FIG. 1 is a diagram illustrating a partial cross section showing an example of a magnetic field generator using a superconducting bulk of the present invention.

FIG. 2 is a diagram for explaining a magnetic field distribution inside a superconductor.

FIG. 3 is a diagram illustrating the critical current density of a superconducting bulk and the maximum trapped magnetic flux density depending on the size.

FIG. 4 is a magnetic flux density distribution diagram of an example and a comparative example.

FIG. 5 is a diagram illustrating a partial cross section showing an example of a conventional electromagnet (Comparative example 1).

FIG. 6 is a diagram illustrating a partial cross section showing an example (Example 2) in which the positional relationship between the superconducting bulk and the ferromagnetic material is changed in the present invention.
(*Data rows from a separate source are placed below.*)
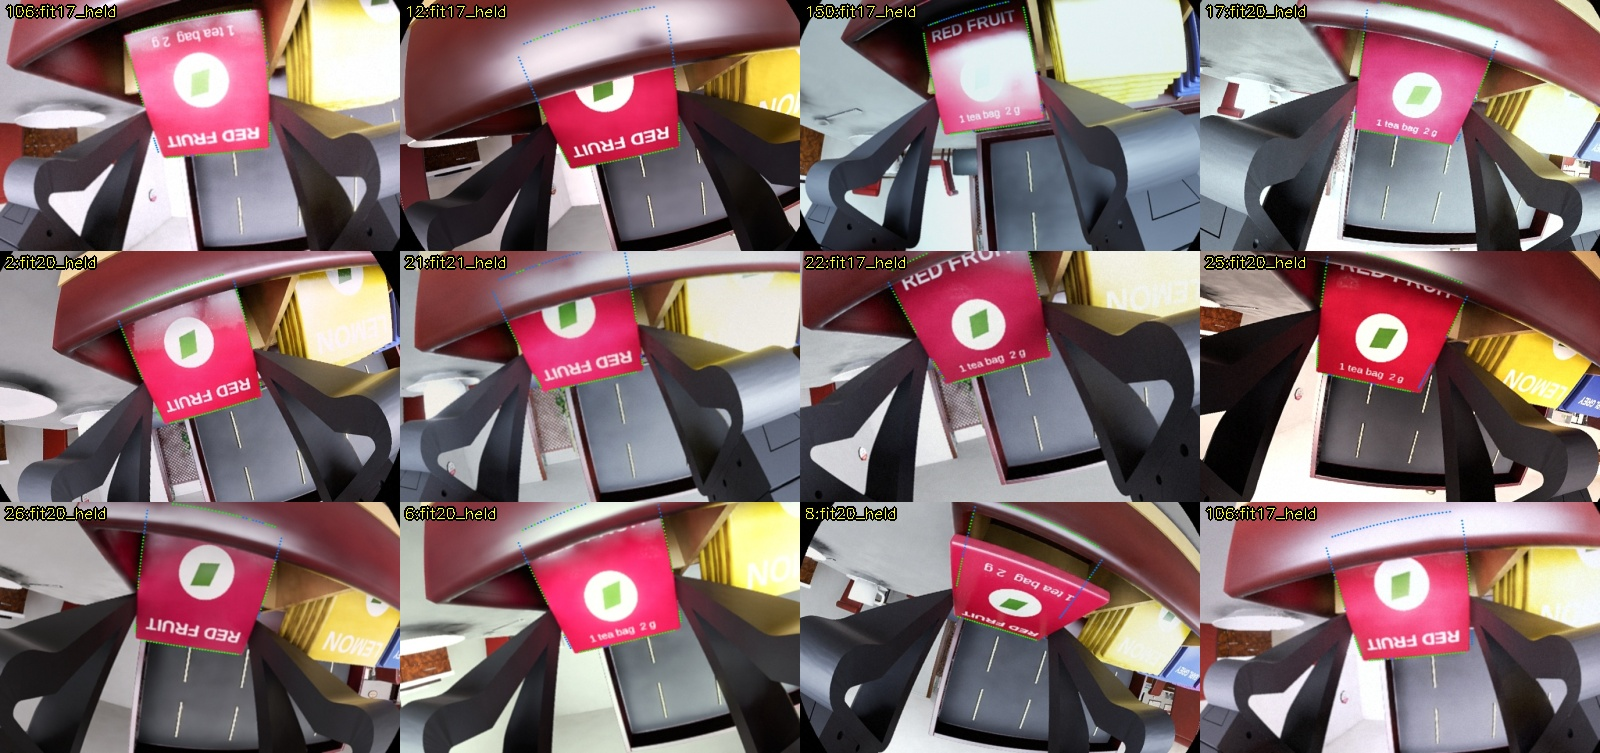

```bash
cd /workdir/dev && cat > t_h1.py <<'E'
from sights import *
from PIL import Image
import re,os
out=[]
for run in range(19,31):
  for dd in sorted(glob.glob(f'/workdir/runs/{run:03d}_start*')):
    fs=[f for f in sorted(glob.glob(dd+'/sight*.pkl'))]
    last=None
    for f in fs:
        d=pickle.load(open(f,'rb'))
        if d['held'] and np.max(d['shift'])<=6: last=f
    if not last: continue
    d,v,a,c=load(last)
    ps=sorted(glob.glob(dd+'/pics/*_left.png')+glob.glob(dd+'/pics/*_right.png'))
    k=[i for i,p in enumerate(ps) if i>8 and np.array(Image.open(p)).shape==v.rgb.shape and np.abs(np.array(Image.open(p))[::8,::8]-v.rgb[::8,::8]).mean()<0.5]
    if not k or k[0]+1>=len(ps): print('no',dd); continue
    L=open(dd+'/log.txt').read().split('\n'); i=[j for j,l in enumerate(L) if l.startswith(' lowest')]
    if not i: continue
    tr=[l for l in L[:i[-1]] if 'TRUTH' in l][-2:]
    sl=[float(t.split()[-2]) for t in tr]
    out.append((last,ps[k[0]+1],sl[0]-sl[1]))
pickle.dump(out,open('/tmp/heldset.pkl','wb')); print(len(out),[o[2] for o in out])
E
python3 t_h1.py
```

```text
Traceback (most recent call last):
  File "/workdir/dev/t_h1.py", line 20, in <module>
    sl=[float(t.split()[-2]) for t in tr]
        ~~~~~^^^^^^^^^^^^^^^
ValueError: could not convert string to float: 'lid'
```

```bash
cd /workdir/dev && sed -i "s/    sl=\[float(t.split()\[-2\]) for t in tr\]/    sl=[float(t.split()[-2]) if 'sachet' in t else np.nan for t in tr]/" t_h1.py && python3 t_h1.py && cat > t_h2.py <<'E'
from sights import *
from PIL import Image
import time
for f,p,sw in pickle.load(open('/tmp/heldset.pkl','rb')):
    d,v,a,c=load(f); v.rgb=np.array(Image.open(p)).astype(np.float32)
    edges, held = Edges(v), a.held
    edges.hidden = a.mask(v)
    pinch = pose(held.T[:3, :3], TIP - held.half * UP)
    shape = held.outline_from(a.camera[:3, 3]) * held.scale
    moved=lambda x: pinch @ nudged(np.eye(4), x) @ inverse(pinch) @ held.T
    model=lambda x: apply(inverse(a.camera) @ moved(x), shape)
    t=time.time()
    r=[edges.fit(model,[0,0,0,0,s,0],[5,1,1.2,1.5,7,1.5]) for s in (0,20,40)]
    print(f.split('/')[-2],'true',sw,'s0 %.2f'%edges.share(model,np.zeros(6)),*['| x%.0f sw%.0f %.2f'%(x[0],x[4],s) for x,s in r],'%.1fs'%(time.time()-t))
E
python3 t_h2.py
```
FIG. 7 is a diagram illustrating a partial cross section showing an example (Comparative Example 2) in which the positional relationship between the superconducting bulk and the ferromagnetic material is changed in the present invention.

[Explanation of symbols]

1 ... Y-Ba-Cu-O-based superconducting bulk, 2 ... electromagnet, 3 ... ferromagnetic material frame, 4 ...
Frozen container, 5 ... Liquid nitrogen,
6 ... space, 7 ... heat insulating material,
8 ... current bus bar, 9 ... current lead,
10 ... Support mechanism.

Claims (2)

[Claims] 1. An electromagnet comprising a copper wire, an aluminum wire or a superconducting wire, wherein the superconducting bulk installed on the magnetic circuit of the generated magnetic field is magnetized by the electromagnet to become a permanent magnet, thereby generating a magnetic field generated by the electromagnet and the superconducting bulk. A magnetic field generation method using a superconducting bulk, characterized in that a strong magnetic field is generated by superimposing the superconducting bulk and an object to which the magnetic field is applied by superimposing a stronger magnetic field. 2. An electromagnet comprising a copper wire, an aluminum wire or a superconducting wire, wherein the magnetic field is concentrated on the superconducting bulk and the superconducting bulk and the object to which the magnetic field is applied, which is installed on the magnetic circuit of the generated magnetic field and is initially magnetized by the electromagnet. As described above, a magnetic field generator characterized by arranging a superconducting bulk made into a permanent magnet in which a magnetic circuit is constituted by a ferromagnetic frame.